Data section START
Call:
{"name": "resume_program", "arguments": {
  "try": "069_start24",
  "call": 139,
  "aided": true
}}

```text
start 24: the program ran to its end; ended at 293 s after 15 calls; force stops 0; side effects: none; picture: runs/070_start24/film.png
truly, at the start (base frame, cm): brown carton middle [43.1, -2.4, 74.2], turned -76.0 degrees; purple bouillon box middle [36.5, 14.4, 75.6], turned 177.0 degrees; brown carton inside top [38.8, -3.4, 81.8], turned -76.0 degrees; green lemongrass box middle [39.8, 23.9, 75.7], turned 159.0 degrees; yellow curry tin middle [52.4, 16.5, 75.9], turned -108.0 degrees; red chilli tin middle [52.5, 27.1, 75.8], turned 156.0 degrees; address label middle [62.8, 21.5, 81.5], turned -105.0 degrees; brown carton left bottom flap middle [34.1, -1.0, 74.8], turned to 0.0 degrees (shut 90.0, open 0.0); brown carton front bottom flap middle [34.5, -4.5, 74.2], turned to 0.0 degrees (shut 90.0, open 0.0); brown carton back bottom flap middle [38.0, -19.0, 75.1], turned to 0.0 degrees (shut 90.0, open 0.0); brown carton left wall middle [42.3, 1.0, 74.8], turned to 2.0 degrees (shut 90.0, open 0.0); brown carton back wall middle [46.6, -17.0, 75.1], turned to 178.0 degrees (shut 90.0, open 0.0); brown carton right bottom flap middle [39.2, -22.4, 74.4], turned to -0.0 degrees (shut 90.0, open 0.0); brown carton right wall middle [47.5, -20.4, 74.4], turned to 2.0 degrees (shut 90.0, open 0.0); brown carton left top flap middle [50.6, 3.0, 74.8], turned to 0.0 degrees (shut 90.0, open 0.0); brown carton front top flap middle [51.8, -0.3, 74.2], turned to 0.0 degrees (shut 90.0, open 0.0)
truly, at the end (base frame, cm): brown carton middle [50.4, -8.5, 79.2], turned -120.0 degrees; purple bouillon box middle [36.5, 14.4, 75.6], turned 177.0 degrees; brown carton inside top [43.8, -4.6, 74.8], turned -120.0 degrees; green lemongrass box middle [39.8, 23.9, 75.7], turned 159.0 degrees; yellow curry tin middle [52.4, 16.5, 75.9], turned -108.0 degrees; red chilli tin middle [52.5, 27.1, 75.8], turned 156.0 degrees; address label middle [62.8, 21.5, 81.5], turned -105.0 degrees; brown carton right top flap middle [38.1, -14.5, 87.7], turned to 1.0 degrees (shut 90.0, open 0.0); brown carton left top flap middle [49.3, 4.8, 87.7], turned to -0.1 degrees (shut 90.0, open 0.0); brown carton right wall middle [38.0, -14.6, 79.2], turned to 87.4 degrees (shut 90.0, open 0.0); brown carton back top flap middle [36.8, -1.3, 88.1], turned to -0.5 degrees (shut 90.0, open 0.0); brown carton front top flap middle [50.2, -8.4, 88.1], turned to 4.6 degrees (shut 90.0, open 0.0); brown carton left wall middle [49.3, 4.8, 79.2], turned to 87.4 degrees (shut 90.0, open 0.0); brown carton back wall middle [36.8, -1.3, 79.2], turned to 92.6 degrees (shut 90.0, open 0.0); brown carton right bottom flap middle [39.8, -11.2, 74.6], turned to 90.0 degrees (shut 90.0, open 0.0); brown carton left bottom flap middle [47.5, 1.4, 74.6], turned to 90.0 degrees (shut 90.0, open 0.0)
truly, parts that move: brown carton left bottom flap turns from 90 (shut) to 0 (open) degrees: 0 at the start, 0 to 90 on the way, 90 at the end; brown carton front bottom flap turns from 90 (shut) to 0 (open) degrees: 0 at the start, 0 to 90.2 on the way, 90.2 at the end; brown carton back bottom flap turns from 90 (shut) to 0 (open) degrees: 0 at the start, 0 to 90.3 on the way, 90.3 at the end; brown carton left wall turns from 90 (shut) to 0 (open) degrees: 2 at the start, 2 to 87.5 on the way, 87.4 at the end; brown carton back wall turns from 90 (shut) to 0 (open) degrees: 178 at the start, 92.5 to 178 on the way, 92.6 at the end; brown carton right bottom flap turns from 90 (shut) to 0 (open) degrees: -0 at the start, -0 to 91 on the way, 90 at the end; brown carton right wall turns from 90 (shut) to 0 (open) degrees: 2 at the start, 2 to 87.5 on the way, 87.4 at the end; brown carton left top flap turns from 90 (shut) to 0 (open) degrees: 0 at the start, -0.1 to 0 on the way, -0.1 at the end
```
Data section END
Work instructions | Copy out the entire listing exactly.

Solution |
Call:
{"name": "resume_program", "arguments": {
  "try": "069_start24",
  "call": 139,
  "aided": true
}}

```text
start 24: the program ran to its end; ended at 293 s after 15 calls; force stops 0; side effects: none; picture: runs/070_start24/film.png
truly, at the start (base frame, cm): brown carton middle [43.1, -2.4, 74.2], turned -76.0 degrees; purple bouillon box middle [36.5, 14.4, 75.6], turned 177.0 degrees; brown carton inside top [38.8, -3.4, 81.8], turned -76.0 degrees; green lemongrass box middle [39.8, 23.9, 75.7], turned 159.0 degrees; yellow curry tin middle [52.4, 16.5, 75.9], turned -108.0 degrees; red chilli tin middle [52.5, 27.1, 75.8], turned 156.0 degrees; address label middle [62.8, 21.5, 81.5], turned -105.0 degrees; brown carton left bottom flap middle [34.1, -1.0, 74.8], turned to 0.0 degrees (shut 90.0, open 0.0); brown carton front bottom flap middle [34.5, -4.5, 74.2], turned to 0.0 degrees (shut 90.0, open 0.0); brown carton back bottom flap middle [38.0, -19.0, 75.1], turned to 0.0 degrees (shut 90.0, open 0.0); brown carton left wall middle [42.3, 1.0, 74.8], turned to 2.0 degrees (shut 90.0, open 0.0); brown carton back wall middle [46.6, -17.0, 75.1], turned to 178.0 degrees (shut 90.0, open 0.0); brown carton right bottom flap middle [39.2, -22.4, 74.4], turned to -0.0 degrees (shut 90.0, open 0.0); brown carton right wall middle [47.5, -20.4, 74.4], turned to 2.0 degrees (shut 90.0, open 0.0); brown carton left top flap middle [50.6, 3.0, 74.8], turned to 0.0 degrees (shut 90.0, open 0.0); brown carton front top flap middle [51.8, -0.3, 74.2], turned to 0.0 degrees (shut 90.0, open 0.0)
truly, at the end (base frame, cm): brown carton middle [50.4, -8.5, 79.2], turned -120.0 degrees; purple bouillon box middle [36.5, 14.4, 75.6], turned 177.0 degrees; brown carton inside top [43.8, -4.6, 74.8], turned -120.0 degrees; green lemongrass box middle [39.8, 23.9, 75.7], turned 159.0 degrees; yellow curry tin middle [52.4, 16.5, 75.9], turned -108.0 degrees; red chilli tin middle [52.5, 27.1, 75.8], turned 156.0 degrees; address label middle [62.8, 21.5, 81.5], turned -105.0 degrees; brown carton right top flap middle [38.1, -14.5, 87.7], turned to 1.0 degrees (shut 90.0, open 0.0); brown carton left top flap middle [49.3, 4.8, 87.7], turned to -0.1 degrees (shut 90.0, open 0.0); brown carton right wall middle [38.0, -14.6, 79.2], turned to 87.4 degrees (shut 90.0, open 0.0); brown carton back top flap middle [36.8, -1.3, 88.1], turned to -0.5 degrees (shut 90.0, open 0.0); brown carton front top flap middle [50.2, -8.4, 88.1], turned to 4.6 degrees (shut 90.0, open 0.0); brown carton left wall middle [49.3, 4.8, 79.2], turned to 87.4 degrees (shut 90.0, open 0.0); brown carton back wall middle [36.8, -1.3, 79.2], turned to 92.6 degrees (shut 90.0, open 0.0); brown carton right bottom flap middle [39.8, -11.2, 74.6], turned to 90.0 degrees (shut 90.0, open 0.0); brown carton left bottom flap middle [47.5, 1.4, 74.6], turned to 90.0 degrees (shut 90.0, open 0.0)
truly, parts that move: brown carton left bottom flap turns from 90 (shut) to 0 (open) degrees: 0 at the start, 0 to 90 on the way, 90 at the end; brown carton front bottom flap turns from 90 (shut) to 0 (open) degrees: 0 at the start, 0 to 90.2 on the way, 90.2 at the end; brown carton back bottom flap turns from 90 (shut) to 0 (open) degrees: 0 at the start, 0 to 90.3 on the way, 90.3 at the end; brown carton left wall turns from 90 (shut) to 0 (open) degrees: 2 at the start, 2 to 87.5 on the way, 87.4 at the end; brown carton back wall turns from 90 (shut) to 0 (open) degrees: 178 at the start, 92.5 to 178 on the way, 92.6 at the end; brown carton right bottom flap turns from 90 (shut) to 0 (open) degrees: -0 at the start, -0 to 91 on the way, 90 at the end; brown carton right wall turns from 90 (shut) to 0 (open) degrees: 2 at the start, 2 to 87.5 on the way, 87.4 at the end; brown carton left top flap turns from 90 (shut) to 0 (open) degrees: 0 at the start, -0.1 to 0 on the way, -0.1 at the end
```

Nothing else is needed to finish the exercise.